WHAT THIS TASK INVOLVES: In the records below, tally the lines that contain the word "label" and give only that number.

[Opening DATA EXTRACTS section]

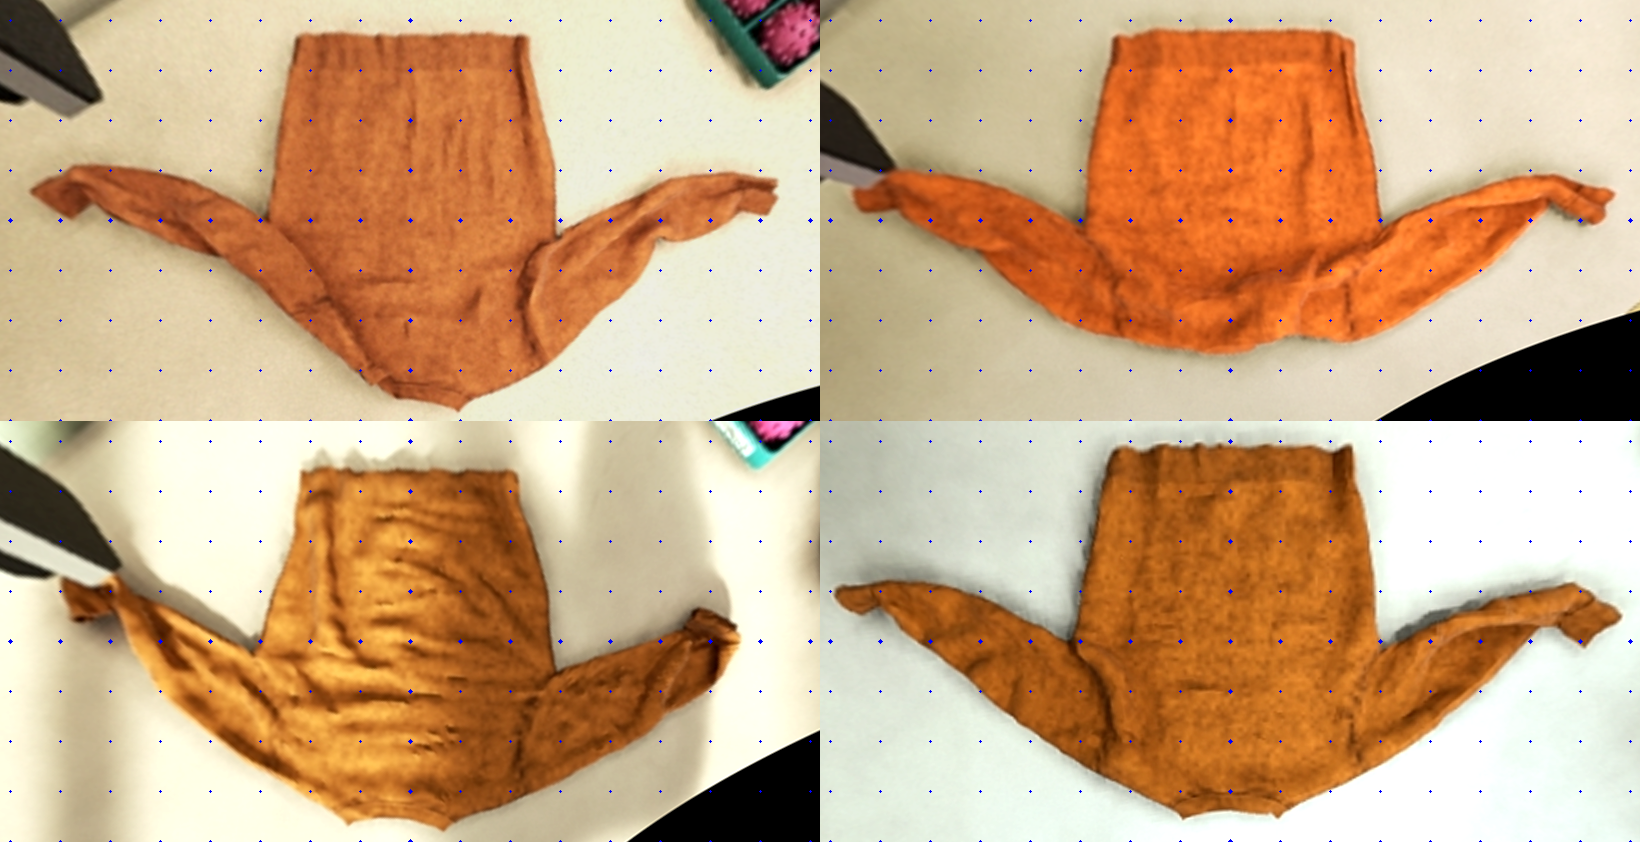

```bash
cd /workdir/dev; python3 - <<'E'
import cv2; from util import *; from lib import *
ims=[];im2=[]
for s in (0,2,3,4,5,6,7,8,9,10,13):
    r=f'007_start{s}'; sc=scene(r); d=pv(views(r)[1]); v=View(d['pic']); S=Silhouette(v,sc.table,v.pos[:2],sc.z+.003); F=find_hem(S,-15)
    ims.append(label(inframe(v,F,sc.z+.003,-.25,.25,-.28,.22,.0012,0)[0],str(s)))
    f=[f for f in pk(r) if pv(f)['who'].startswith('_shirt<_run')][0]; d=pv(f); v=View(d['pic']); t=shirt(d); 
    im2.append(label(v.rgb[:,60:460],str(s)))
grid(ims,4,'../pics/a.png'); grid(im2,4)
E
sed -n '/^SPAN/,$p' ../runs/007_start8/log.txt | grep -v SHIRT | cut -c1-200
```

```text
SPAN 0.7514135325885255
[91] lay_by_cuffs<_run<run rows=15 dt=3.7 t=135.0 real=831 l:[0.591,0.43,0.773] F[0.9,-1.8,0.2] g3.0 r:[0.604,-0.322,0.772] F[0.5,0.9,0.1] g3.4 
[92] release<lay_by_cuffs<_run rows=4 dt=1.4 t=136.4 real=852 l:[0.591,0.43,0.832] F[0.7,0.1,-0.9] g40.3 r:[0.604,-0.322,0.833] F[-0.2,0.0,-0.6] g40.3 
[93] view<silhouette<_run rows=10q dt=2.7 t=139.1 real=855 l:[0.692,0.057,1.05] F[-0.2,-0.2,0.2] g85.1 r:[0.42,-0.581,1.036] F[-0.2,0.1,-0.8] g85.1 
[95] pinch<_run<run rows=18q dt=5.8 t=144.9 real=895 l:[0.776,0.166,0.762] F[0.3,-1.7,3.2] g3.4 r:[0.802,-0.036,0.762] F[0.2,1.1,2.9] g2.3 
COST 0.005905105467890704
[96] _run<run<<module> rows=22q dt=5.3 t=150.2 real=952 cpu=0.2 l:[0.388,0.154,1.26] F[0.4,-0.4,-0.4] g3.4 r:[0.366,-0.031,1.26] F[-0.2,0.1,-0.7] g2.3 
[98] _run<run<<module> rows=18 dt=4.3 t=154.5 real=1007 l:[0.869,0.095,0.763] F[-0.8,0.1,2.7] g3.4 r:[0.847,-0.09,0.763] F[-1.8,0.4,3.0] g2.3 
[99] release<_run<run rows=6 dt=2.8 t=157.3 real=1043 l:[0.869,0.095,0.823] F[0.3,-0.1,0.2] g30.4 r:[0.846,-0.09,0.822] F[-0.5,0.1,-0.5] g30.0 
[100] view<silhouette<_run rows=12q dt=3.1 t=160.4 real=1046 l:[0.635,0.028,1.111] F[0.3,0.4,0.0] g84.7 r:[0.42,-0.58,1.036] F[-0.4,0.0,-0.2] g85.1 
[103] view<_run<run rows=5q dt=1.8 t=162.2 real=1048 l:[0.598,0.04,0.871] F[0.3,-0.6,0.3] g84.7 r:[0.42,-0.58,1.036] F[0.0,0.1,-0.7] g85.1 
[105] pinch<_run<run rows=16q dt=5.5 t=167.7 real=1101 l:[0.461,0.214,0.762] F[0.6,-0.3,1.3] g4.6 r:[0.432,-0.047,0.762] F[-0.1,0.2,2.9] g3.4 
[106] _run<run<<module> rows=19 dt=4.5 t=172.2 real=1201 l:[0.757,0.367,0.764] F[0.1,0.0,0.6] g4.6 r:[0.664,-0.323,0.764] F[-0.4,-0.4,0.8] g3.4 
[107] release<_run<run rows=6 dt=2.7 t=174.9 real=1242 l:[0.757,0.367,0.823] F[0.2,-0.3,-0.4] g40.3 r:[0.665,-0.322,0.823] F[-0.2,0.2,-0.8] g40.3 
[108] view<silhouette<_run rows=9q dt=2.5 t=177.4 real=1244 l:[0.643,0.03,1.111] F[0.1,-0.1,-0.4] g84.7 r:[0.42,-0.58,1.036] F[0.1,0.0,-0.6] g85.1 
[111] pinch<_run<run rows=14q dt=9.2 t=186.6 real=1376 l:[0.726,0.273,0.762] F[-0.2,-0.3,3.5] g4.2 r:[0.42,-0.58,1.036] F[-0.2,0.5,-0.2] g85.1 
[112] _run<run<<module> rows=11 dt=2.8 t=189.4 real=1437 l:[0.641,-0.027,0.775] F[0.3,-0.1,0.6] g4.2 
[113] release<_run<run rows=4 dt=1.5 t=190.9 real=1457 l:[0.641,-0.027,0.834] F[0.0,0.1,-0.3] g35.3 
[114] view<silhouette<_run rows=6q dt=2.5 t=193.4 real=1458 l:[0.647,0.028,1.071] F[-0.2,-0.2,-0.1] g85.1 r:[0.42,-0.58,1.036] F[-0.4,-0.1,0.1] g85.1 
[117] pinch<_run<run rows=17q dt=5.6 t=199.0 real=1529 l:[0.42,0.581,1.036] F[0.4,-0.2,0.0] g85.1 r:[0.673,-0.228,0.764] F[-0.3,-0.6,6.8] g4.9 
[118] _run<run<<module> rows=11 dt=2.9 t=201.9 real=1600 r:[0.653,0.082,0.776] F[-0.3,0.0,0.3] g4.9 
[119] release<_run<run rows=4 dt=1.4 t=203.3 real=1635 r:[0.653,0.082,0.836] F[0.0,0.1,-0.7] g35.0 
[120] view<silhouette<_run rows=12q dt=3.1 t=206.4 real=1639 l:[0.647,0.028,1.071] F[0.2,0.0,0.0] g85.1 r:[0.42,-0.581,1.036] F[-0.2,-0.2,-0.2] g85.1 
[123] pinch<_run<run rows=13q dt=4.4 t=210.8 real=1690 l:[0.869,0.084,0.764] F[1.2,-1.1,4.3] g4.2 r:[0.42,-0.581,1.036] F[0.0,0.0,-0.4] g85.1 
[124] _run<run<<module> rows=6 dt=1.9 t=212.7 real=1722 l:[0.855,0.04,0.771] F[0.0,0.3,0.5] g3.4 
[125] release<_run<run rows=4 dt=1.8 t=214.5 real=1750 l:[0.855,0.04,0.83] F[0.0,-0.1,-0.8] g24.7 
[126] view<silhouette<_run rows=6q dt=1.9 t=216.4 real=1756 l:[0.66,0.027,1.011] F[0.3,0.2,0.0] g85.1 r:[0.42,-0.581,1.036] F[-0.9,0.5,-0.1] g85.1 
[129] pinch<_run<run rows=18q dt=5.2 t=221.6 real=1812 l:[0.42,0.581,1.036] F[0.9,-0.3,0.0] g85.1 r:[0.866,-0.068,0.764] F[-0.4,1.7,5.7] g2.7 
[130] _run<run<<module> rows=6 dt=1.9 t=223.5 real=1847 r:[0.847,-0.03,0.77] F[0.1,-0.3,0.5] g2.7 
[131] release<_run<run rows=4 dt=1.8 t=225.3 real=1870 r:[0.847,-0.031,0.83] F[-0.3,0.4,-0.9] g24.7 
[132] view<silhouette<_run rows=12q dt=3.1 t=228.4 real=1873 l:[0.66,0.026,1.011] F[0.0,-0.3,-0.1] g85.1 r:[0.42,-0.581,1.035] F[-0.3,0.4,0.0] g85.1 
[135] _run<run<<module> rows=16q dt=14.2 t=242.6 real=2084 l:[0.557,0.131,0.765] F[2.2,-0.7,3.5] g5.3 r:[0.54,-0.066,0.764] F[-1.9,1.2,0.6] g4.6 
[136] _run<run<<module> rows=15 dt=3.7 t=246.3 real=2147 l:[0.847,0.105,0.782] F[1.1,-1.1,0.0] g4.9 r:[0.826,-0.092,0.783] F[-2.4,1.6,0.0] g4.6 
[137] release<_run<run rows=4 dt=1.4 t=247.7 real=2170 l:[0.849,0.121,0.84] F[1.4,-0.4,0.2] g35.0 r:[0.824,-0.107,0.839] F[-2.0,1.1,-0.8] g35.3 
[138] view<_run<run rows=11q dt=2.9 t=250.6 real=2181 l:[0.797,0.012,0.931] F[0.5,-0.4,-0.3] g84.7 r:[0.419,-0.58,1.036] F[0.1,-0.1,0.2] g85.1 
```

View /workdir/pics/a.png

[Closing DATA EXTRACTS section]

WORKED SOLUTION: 2